Phage therapy faced a brief setback last century with the advent of mass manufactured antibiotics. Today however, drug-resistant infections have granted phages a triumphant medical return in regions where superbugs hit hardest. The simplicity of finding environmentally well-adapted phages has enabled developing countries burdened by AMR to leapfrog ahead with novel solutions.

“It’s an accessible technology for the developing world. I think that’s the beauty of it,” says Dr. Musila. But local isolation is key. Her team in Nairobi could easily grow bacteria shipped from Russia. Yet, these viruses from Russian soil proved far less effective at killing Kenyan bacterial strains compared to phages gathered locally.

This principle led Dr.
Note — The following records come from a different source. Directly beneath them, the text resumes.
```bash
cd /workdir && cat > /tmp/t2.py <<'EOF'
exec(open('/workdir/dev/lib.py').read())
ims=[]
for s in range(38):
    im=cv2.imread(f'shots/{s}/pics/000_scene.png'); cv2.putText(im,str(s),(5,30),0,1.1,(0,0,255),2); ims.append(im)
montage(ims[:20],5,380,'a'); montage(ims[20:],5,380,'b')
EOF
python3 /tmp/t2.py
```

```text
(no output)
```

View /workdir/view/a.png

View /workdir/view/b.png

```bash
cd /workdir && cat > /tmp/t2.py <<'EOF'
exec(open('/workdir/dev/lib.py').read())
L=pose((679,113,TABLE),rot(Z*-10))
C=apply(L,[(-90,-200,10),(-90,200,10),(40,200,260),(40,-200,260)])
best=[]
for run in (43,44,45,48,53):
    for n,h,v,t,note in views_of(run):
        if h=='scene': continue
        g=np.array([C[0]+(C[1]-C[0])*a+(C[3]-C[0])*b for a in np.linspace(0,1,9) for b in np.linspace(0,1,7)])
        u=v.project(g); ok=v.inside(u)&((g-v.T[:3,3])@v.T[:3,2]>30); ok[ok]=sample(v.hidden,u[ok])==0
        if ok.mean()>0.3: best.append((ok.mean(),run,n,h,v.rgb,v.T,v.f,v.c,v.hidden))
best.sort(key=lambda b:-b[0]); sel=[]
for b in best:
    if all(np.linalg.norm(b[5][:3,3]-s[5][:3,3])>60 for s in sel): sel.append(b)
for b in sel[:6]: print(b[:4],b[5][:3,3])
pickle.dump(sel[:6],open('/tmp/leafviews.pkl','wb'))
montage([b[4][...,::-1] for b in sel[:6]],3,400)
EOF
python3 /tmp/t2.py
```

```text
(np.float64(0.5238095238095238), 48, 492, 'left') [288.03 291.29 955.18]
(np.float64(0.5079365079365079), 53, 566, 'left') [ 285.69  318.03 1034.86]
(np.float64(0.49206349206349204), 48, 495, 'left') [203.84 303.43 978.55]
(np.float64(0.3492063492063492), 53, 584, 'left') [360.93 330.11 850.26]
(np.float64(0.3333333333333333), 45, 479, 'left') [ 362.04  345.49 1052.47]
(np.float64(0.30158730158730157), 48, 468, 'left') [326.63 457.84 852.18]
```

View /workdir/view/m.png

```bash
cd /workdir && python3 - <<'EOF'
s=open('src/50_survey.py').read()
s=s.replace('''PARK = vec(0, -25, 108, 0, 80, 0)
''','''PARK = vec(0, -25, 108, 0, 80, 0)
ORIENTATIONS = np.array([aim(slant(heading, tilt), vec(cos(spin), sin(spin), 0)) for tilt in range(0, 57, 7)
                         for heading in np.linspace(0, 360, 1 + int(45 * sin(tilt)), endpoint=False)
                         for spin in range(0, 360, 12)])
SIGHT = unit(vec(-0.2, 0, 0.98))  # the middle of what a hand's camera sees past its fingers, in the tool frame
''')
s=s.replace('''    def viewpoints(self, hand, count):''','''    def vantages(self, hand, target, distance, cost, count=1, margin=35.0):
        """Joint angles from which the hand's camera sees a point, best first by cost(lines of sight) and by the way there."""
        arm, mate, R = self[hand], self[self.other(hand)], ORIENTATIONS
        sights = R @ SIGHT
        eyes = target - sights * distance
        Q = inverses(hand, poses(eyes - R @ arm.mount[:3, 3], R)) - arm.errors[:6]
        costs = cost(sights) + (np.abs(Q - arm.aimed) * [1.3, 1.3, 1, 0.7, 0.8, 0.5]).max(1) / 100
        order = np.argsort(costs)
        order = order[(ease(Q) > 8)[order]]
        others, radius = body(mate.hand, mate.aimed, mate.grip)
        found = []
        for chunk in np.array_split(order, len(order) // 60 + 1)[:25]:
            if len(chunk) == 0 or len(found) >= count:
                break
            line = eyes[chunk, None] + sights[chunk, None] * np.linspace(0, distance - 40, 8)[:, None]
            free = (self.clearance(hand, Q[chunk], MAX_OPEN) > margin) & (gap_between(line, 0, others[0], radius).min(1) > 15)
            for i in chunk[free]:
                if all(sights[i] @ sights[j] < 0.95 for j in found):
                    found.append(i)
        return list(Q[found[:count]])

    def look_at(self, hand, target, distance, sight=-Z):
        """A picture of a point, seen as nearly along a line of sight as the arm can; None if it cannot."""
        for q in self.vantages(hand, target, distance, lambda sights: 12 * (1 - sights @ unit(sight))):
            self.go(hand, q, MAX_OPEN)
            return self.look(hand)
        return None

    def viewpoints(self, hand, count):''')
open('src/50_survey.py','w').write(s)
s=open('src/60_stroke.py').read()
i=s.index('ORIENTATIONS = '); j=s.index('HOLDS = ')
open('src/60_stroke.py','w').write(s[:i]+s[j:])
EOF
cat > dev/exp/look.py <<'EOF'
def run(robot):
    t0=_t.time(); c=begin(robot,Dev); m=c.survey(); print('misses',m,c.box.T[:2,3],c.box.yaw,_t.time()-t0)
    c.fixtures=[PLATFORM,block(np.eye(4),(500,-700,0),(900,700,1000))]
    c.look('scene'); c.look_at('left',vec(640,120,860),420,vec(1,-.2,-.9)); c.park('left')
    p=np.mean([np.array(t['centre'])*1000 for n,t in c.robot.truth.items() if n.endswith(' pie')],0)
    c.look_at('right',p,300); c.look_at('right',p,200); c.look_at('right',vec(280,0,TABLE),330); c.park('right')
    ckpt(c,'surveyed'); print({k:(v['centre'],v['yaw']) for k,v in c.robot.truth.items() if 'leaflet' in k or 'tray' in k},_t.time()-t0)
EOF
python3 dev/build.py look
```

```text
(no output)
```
Ivy Mutai of the Institute of Primate Research and colleagues to begin capturing Nairobi’s phages better evolved against regional superbugs. At Uganda’s Makerere University, Dr. Jesca Nakavuma found phages that target multi-drug resistant E. coli. Dr. Nakavuma uses them to save fish from a common tank-based bacteria. In Malawi and across sub-Saharan Africa, lack of access to existing antibiotics already cruelly shows how phage solutions can succeed where prohibitive costs have failed communities.

Bacteriophage T2, a member of the Myoviridae due to its contractile tail
Bacteriophage T2, a member of the Myoviridae due to its contractile tail

A NEW DAWN IN DISCOVERY

The accessible nature of phage bio-prospecting has even launched a new generation of young African researchers against infectious diseases. These researchers work via grassroots NGOs like Phages for Global Health. Many developed nations now recruit graduate students into massive phage discovery networks. Most notable is the Graham Hatfull’s SEA-PHAGES initiative through the University of Pittsburgh. Nearly 40,000 pupils have passed through his program to add over 10,000 new phages to the scientific vaults since 2008.

Hatfull gets requests to supply phages for emergency clinical use in the U.S. around every 48 hours now. Those life-saving shipments owe their origins to students spending just a few weeks hunting viruses in backyards and barnyards. Phage therapy has become public health’s best example of everyday people in any country contributing to global medical solutions.

Of course, challenges still loom around characterizing phages for safety and potency compared to traditional drugs, or the ability for bacteria to also evolve resistance. Yet for each setback against a particular phage, countless unseen viral rivals lurk nearby awaiting fresh exploitation. While not a permanent solution, phages offer more durable adaptive attacks on superbugs through affordable routine isolation compared to chemical antibiotics.

In many ways, the world’s deadliest entity rests underfoot anywhere water flows. Trillions of tiny natural assassins primed by aeons of evolution against resistant prey. An invisible army to aid humanity against its oldest microscopic foe while driving forward essential biodiversity for global health. To save future millions, disease-fighters worldwide now unleash Earth’s greatest serial killers upon itself.

So minuscule, yet so almighty through chemistry and chance. The mighty bacteriophage has arrived as medicine’s new apex predator. No microbe survives unchecked forever once marked for consumption by this, the apex killer in life’s microbial jungle.